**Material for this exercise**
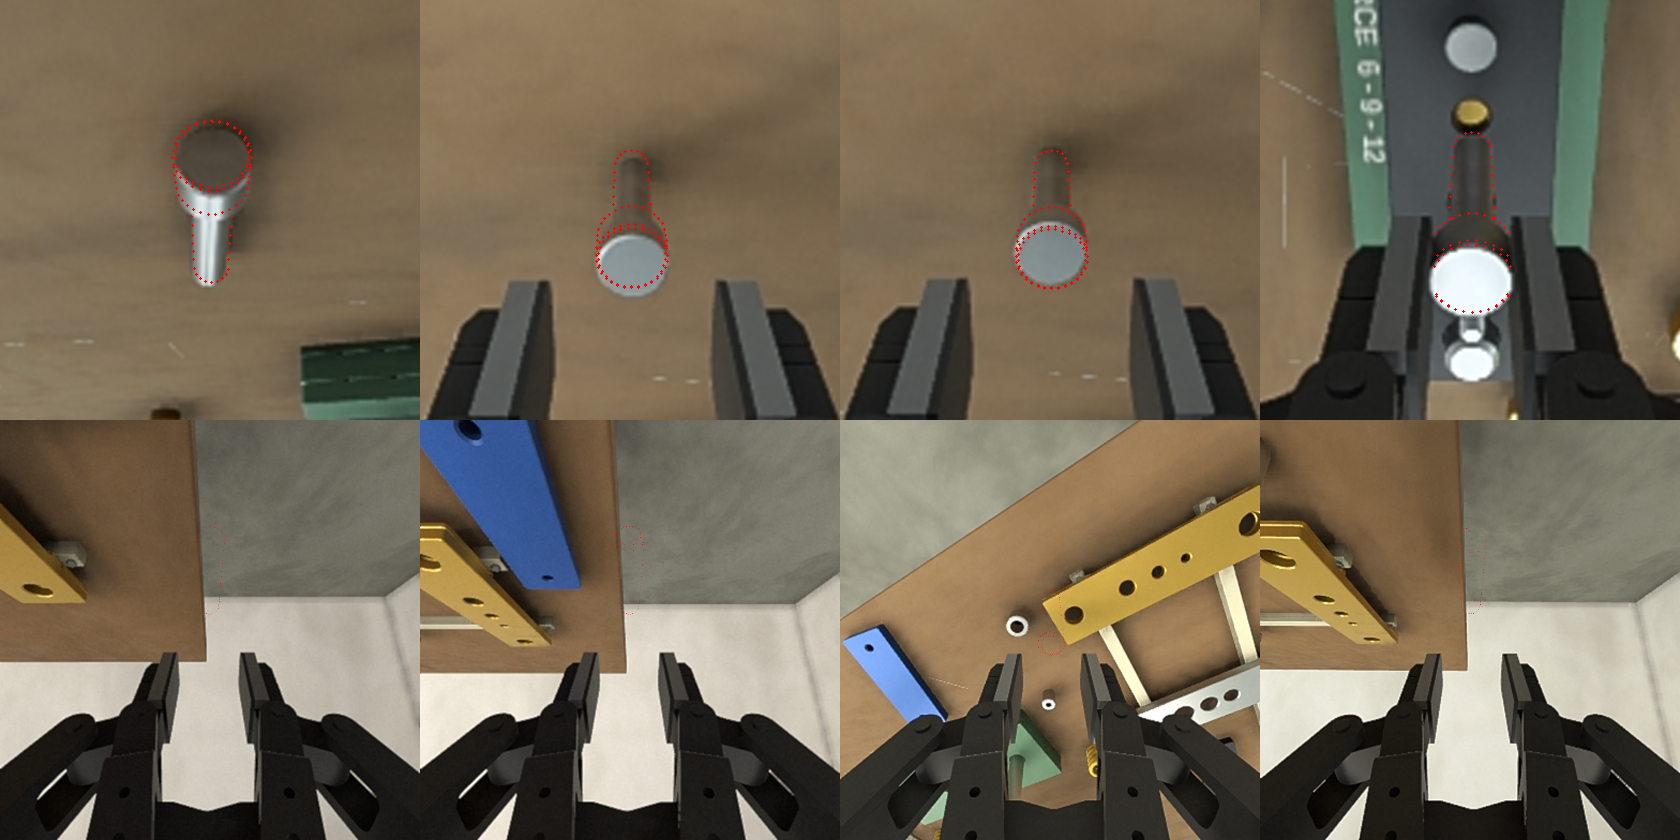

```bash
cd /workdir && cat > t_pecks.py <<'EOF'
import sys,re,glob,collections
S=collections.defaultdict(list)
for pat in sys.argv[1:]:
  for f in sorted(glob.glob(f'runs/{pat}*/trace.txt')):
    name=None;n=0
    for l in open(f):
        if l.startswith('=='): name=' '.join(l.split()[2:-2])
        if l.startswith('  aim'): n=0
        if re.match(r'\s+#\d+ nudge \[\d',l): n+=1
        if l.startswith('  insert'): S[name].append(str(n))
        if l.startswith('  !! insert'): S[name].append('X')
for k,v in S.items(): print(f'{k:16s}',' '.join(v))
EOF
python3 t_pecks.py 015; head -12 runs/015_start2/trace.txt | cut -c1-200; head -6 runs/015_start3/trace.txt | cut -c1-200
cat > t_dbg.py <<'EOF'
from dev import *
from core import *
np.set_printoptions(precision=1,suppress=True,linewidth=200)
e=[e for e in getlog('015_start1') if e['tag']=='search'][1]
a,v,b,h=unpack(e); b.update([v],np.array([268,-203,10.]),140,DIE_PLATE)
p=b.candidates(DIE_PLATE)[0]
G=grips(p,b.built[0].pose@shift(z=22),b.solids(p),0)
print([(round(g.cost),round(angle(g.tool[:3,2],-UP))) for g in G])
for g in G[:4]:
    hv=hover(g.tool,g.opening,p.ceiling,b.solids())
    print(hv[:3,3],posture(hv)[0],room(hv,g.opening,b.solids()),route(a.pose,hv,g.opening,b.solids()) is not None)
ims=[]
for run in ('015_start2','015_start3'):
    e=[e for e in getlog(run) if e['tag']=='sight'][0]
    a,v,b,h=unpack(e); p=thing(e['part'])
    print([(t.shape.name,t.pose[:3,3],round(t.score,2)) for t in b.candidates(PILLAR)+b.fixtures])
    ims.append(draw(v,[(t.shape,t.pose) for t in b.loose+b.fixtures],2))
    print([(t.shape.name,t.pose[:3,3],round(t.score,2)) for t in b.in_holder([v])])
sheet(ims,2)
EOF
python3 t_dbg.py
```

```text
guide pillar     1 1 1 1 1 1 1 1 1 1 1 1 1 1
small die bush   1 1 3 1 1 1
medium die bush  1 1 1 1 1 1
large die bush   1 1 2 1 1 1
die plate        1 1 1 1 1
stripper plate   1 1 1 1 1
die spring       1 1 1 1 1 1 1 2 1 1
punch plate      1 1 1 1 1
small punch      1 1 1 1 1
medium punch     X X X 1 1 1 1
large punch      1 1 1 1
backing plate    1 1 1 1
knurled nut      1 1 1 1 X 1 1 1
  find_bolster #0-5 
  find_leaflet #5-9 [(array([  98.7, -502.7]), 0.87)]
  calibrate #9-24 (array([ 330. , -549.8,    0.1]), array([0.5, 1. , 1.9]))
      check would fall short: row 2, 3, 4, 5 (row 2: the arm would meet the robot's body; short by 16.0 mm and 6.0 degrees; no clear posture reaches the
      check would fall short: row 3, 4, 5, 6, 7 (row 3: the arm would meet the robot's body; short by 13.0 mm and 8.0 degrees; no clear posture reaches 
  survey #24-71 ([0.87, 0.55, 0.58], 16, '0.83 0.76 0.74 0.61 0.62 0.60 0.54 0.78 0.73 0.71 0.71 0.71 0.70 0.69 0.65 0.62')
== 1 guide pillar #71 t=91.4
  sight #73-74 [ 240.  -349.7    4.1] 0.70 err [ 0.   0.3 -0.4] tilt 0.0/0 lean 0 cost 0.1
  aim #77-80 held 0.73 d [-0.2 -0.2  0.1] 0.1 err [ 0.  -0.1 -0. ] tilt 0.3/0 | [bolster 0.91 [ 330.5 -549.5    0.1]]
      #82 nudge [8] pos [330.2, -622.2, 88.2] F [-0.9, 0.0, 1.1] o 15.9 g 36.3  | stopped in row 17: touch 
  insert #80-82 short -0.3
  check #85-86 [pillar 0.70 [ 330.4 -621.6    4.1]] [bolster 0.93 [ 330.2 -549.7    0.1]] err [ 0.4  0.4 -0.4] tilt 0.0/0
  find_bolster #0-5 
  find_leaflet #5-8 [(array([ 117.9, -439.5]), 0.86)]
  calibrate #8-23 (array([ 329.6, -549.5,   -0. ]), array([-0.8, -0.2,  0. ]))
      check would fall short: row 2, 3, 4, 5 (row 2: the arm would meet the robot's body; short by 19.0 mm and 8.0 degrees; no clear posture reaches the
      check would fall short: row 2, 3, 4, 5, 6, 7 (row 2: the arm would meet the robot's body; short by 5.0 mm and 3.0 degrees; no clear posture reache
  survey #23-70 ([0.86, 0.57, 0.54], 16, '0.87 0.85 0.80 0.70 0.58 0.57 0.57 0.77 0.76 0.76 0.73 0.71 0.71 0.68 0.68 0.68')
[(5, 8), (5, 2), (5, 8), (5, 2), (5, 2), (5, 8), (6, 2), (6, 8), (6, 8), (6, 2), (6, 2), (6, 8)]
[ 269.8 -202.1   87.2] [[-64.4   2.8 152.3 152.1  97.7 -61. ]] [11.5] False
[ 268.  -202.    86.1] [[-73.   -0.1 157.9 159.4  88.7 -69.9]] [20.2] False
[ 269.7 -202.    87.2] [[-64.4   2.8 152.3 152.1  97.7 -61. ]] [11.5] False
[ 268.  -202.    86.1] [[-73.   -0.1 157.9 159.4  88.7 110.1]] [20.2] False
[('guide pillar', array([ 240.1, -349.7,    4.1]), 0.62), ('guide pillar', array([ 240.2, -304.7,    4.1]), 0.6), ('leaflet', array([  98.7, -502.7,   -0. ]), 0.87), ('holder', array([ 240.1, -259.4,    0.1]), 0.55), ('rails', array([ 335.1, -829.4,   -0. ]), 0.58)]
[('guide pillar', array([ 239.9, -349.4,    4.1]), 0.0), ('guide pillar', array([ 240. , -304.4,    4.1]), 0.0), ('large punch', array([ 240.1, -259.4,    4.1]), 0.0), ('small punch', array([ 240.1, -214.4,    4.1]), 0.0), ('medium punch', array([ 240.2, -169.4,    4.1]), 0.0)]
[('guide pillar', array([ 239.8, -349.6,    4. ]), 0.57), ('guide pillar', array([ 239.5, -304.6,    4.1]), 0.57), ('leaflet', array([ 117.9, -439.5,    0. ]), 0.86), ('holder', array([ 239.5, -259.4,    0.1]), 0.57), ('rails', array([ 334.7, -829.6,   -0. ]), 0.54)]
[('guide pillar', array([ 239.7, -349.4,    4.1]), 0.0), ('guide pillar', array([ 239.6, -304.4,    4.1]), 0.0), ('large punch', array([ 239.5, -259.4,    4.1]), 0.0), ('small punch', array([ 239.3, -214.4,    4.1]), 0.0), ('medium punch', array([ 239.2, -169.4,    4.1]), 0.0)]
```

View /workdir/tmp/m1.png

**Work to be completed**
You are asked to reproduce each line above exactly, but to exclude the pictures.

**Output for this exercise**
```bash
cd /workdir && cat > t_pecks.py <<'EOF'
import sys,re,glob,collections
S=collections.defaultdict(list)
for pat in sys.argv[1:]:
  for f in sorted(glob.glob(f'runs/{pat}*/trace.txt')):
    name=None;n=0
    for l in open(f):
        if l.startswith('=='): name=' '.join(l.split()[2:-2])
        if l.startswith('  aim'): n=0
        if re.match(r'\s+#\d+ nudge \[\d',l): n+=1
        if l.startswith('  insert'): S[name].append(str(n))
        if l.startswith('  !! insert'): S[name].append('X')
for k,v in S.items(): print(f'{k:16s}',' '.join(v))
EOF
python3 t_pecks.py 015; head -12 runs/015_start2/trace.txt | cut -c1-200; head -6 runs/015_start3/trace.txt | cut -c1-200
cat > t_dbg.py <<'EOF'
from dev import *
from core import *
np.set_printoptions(precision=1,suppress=True,linewidth=200)
e=[e for e in getlog('015_start1') if e['tag']=='search'][1]
a,v,b,h=unpack(e); b.update([v],np.array([268,-203,10.]),140,DIE_PLATE)
p=b.candidates(DIE_PLATE)[0]
G=grips(p,b.built[0].pose@shift(z=22),b.solids(p),0)
print([(round(g.cost),round(angle(g.tool[:3,2],-UP))) for g in G])
for g in G[:4]:
    hv=hover(g.tool,g.opening,p.ceiling,b.solids())
    print(hv[:3,3],posture(hv)[0],room(hv,g.opening,b.solids()),route(a.pose,hv,g.opening,b.solids()) is not None)
ims=[]
for run in ('015_start2','015_start3'):
    e=[e for e in getlog(run) if e['tag']=='sight'][0]
    a,v,b,h=unpack(e); p=thing(e['part'])
    print([(t.shape.name,t.pose[:3,3],round(t.score,2)) for t in b.candidates(PILLAR)+b.fixtures])
    ims.append(draw(v,[(t.shape,t.pose) for t in b.loose+b.fixtures],2))
    print([(t.shape.name,t.pose[:3,3],round(t.score,2)) for t in b.in_holder([v])])
sheet(ims,2)
EOF
python3 t_dbg.py
```

```text
guide pillar     1 1 1 1 1 1 1 1 1 1 1 1 1 1
small die bush   1 1 3 1 1 1
medium die bush  1 1 1 1 1 1
large die bush   1 1 2 1 1 1
die plate        1 1 1 1 1
stripper plate   1 1 1 1 1
die spring       1 1 1 1 1 1 1 2 1 1
punch plate      1 1 1 1 1
small punch      1 1 1 1 1
medium punch     X X X 1 1 1 1
large punch      1 1 1 1
backing plate    1 1 1 1
knurled nut      1 1 1 1 X 1 1 1
  find_bolster #0-5 
  find_leaflet #5-9 [(array([  98.7, -502.7]), 0.87)]
  calibrate #9-24 (array([ 330. , -549.8,    0.1]), array([0.5, 1. , 1.9]))
      check would fall short: row 2, 3, 4, 5 (row 2: the arm would meet the robot's body; short by 16.0 mm and 6.0 degrees; no clear posture reaches the
      check would fall short: row 3, 4, 5, 6, 7 (row 3: the arm would meet the robot's body; short by 13.0 mm and 8.0 degrees; no clear posture reaches 
  survey #24-71 ([0.87, 0.55, 0.58], 16, '0.83 0.76 0.74 0.61 0.62 0.60 0.54 0.78 0.73 0.71 0.71 0.71 0.70 0.69 0.65 0.62')
== 1 guide pillar #71 t=91.4
  sight #73-74 [ 240.  -349.7    4.1] 0.70 err [ 0.   0.3 -0.4] tilt 0.0/0 lean 0 cost 0.1
  aim #77-80 held 0.73 d [-0.2 -0.2  0.1] 0.1 err [ 0.  -0.1 -0. ] tilt 0.3/0 | [bolster 0.91 [ 330.5 -549.5    0.1]]
      #82 nudge [8] pos [330.2, -622.2, 88.2] F [-0.9, 0.0, 1.1] o 15.9 g 36.3  | stopped in row 17: touch 
  insert #80-82 short -0.3
  check #85-86 [pillar 0.70 [ 330.4 -621.6    4.1]] [bolster 0.93 [ 330.2 -549.7    0.1]] err [ 0.4  0.4 -0.4] tilt 0.0/0
  find_bolster #0-5 
  find_leaflet #5-8 [(array([ 117.9, -439.5]), 0.86)]
  calibrate #8-23 (array([ 329.6, -549.5,   -0. ]), array([-0.8, -0.2,  0. ]))
      check would fall short: row 2, 3, 4, 5 (row 2: the arm would meet the robot's body; short by 19.0 mm and 8.0 degrees; no clear posture reaches the
      check would fall short: row 2, 3, 4, 5, 6, 7 (row 2: the arm would meet the robot's body; short by 5.0 mm and 3.0 degrees; no clear posture reache
  survey #23-70 ([0.86, 0.57, 0.54], 16, '0.87 0.85 0.80 0.70 0.58 0.57 0.57 0.77 0.76 0.76 0.73 0.71 0.71 0.68 0.68 0.68')
[(5, 8), (5, 2), (5, 8), (5, 2), (5, 2), (5, 8), (6, 2), (6, 8), (6, 8), (6, 2), (6, 2), (6, 8)]
[ 269.8 -202.1   87.2] [[-64.4   2.8 152.3 152.1  97.7 -61. ]] [11.5] False
[ 268.  -202.    86.1] [[-73.   -0.1 157.9 159.4  88.7 -69.9]] [20.2] False
[ 269.7 -202.    87.2] [[-64.4   2.8 152.3 152.1  97.7 -61. ]] [11.5] False
[ 268.  -202.    86.1] [[-73.   -0.1 157.9 159.4  88.7 110.1]] [20.2] False
[('guide pillar', array([ 240.1, -349.7,    4.1]), 0.62), ('guide pillar', array([ 240.2, -304.7,    4.1]), 0.6), ('leaflet', array([  98.7, -502.7,   -0. ]), 0.87), ('holder', array([ 240.1, -259.4,    0.1]), 0.55), ('rails', array([ 335.1, -829.4,   -0. ]), 0.58)]
[('guide pillar', array([ 239.9, -349.4,    4.1]), 0.0), ('guide pillar', array([ 240. , -304.4,    4.1]), 0.0), ('large punch', array([ 240.1, -259.4,    4.1]), 0.0), ('small punch', array([ 240.1, -214.4,    4.1]), 0.0), ('medium punch', array([ 240.2, -169.4,    4.1]), 0.0)]
[('guide pillar', array([ 239.8, -349.6,    4. ]), 0.57), ('guide pillar', array([ 239.5, -304.6,    4.1]), 0.57), ('leaflet', array([ 117.9, -439.5,    0. ]), 0.86), ('holder', array([ 239.5, -259.4,    0.1]), 0.57), ('rails', array([ 334.7, -829.6,   -0. ]), 0.54)]
[('guide pillar', array([ 239.7, -349.4,    4.1]), 0.0), ('guide pillar', array([ 239.6, -304.4,    4.1]), 0.0), ('large punch', array([ 239.5, -259.4,    4.1]), 0.0), ('small punch', array([ 239.3, -214.4,    4.1]), 0.0), ('medium punch', array([ 239.2, -169.4,    4.1]), 0.0)]
```

View /workdir/tmp/m1.png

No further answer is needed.